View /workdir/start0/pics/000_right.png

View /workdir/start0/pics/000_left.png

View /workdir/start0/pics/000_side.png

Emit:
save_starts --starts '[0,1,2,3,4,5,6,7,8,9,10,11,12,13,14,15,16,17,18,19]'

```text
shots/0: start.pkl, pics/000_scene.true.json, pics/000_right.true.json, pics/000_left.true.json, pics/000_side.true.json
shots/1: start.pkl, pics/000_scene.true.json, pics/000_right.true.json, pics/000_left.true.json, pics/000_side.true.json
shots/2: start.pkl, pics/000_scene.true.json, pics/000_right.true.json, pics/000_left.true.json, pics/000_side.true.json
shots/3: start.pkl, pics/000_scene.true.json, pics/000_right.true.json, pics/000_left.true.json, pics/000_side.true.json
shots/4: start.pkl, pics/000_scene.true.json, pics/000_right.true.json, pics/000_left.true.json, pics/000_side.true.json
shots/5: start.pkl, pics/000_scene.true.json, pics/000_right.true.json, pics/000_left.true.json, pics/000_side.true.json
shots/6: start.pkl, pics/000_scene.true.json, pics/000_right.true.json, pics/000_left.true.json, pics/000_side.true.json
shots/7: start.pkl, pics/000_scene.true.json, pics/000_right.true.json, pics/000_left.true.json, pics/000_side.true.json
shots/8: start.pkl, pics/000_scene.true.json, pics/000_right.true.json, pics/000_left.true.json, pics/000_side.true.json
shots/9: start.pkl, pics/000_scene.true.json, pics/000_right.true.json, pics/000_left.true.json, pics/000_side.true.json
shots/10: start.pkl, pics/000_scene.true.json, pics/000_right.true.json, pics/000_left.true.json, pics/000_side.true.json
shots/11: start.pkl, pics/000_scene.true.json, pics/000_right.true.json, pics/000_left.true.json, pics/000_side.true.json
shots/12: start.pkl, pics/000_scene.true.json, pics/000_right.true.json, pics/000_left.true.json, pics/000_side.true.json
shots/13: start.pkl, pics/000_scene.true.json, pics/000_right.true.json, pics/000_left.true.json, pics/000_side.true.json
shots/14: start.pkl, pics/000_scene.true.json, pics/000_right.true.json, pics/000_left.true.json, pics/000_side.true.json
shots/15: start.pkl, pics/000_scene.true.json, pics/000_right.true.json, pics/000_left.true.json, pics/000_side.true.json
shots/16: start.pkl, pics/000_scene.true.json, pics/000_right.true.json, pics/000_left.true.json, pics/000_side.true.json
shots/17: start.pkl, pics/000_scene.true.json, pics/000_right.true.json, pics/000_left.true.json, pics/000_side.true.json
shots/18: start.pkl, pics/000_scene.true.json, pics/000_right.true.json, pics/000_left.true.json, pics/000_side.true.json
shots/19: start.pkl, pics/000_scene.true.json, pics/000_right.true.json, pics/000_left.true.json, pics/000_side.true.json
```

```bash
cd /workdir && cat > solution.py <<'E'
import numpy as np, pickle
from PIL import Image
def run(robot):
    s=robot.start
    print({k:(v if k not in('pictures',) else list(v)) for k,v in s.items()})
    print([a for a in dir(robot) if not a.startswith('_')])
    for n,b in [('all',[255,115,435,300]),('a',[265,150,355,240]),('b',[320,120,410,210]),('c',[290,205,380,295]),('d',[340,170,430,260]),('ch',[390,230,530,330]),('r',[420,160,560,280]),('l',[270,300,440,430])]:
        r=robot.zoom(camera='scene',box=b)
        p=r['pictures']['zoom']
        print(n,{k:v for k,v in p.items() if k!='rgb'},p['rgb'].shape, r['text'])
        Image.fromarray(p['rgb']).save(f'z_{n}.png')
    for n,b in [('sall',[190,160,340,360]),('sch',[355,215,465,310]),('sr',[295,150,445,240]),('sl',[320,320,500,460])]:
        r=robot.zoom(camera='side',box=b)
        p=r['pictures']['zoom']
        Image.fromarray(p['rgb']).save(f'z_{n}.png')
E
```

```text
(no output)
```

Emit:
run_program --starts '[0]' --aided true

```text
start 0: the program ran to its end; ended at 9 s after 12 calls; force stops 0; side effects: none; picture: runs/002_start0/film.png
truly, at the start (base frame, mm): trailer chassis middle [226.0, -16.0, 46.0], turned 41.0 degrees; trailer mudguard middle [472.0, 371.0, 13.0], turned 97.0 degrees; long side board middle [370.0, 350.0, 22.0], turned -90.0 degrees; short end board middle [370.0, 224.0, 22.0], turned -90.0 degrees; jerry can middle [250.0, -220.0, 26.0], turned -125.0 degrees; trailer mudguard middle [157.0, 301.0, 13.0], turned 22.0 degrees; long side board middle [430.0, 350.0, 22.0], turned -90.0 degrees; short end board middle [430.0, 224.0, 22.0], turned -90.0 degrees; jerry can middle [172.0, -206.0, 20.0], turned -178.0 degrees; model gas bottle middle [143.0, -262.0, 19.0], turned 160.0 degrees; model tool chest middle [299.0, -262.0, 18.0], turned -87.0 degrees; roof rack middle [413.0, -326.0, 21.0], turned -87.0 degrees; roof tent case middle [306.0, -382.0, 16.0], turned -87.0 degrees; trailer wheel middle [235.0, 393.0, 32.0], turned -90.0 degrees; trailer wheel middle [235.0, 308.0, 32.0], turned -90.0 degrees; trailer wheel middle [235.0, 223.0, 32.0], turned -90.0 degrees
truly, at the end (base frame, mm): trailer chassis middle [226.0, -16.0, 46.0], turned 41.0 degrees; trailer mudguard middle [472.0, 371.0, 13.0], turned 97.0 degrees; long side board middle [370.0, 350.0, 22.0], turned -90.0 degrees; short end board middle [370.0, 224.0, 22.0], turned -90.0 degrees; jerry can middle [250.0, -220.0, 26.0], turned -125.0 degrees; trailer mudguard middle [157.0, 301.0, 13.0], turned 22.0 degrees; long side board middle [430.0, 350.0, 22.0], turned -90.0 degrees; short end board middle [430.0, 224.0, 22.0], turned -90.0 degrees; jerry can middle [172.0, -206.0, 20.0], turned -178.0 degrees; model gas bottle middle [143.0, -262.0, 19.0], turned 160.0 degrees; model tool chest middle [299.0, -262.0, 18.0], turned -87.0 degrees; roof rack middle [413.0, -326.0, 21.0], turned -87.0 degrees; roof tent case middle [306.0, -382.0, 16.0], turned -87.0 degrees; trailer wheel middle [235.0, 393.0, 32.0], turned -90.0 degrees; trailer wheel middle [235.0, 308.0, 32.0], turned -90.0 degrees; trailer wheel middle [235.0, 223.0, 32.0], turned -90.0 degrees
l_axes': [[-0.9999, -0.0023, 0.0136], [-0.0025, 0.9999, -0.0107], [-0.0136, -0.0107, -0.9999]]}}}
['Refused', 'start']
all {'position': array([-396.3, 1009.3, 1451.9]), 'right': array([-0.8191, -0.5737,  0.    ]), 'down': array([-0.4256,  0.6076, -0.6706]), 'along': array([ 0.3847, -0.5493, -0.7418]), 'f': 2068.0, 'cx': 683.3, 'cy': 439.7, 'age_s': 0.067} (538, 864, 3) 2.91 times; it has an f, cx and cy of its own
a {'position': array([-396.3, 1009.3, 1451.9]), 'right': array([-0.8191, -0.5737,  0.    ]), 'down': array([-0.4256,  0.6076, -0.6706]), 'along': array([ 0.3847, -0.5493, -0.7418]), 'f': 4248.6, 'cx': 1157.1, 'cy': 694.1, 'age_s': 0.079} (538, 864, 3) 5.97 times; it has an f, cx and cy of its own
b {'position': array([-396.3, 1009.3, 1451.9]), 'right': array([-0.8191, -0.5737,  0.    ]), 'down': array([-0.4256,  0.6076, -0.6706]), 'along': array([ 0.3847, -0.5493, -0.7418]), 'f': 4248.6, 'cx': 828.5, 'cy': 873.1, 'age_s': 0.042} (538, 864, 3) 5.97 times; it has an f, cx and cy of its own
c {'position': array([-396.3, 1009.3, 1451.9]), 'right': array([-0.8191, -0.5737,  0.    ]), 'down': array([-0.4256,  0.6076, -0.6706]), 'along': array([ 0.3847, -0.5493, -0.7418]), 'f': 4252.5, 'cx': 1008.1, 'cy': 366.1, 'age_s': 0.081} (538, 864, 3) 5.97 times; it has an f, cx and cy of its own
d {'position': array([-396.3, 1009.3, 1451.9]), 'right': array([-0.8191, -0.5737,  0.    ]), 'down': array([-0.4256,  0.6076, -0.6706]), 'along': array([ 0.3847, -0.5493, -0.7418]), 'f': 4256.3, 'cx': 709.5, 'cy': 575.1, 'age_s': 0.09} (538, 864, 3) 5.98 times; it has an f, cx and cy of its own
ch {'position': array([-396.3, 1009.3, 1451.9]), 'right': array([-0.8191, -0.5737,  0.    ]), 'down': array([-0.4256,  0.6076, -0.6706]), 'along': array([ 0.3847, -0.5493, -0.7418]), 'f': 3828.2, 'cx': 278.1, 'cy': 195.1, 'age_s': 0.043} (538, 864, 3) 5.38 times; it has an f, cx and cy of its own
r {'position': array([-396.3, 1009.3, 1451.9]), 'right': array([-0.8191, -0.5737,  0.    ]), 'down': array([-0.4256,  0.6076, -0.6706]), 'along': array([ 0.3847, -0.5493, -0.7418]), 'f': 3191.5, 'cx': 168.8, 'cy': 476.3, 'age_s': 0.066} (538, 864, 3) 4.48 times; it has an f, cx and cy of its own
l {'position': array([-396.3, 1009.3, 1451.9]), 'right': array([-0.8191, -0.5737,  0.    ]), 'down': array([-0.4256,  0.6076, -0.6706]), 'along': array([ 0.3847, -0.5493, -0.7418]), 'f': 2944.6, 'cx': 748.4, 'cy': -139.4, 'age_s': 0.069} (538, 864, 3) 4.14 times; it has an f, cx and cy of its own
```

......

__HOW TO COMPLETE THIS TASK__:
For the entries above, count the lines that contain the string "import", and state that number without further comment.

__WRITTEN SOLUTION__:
2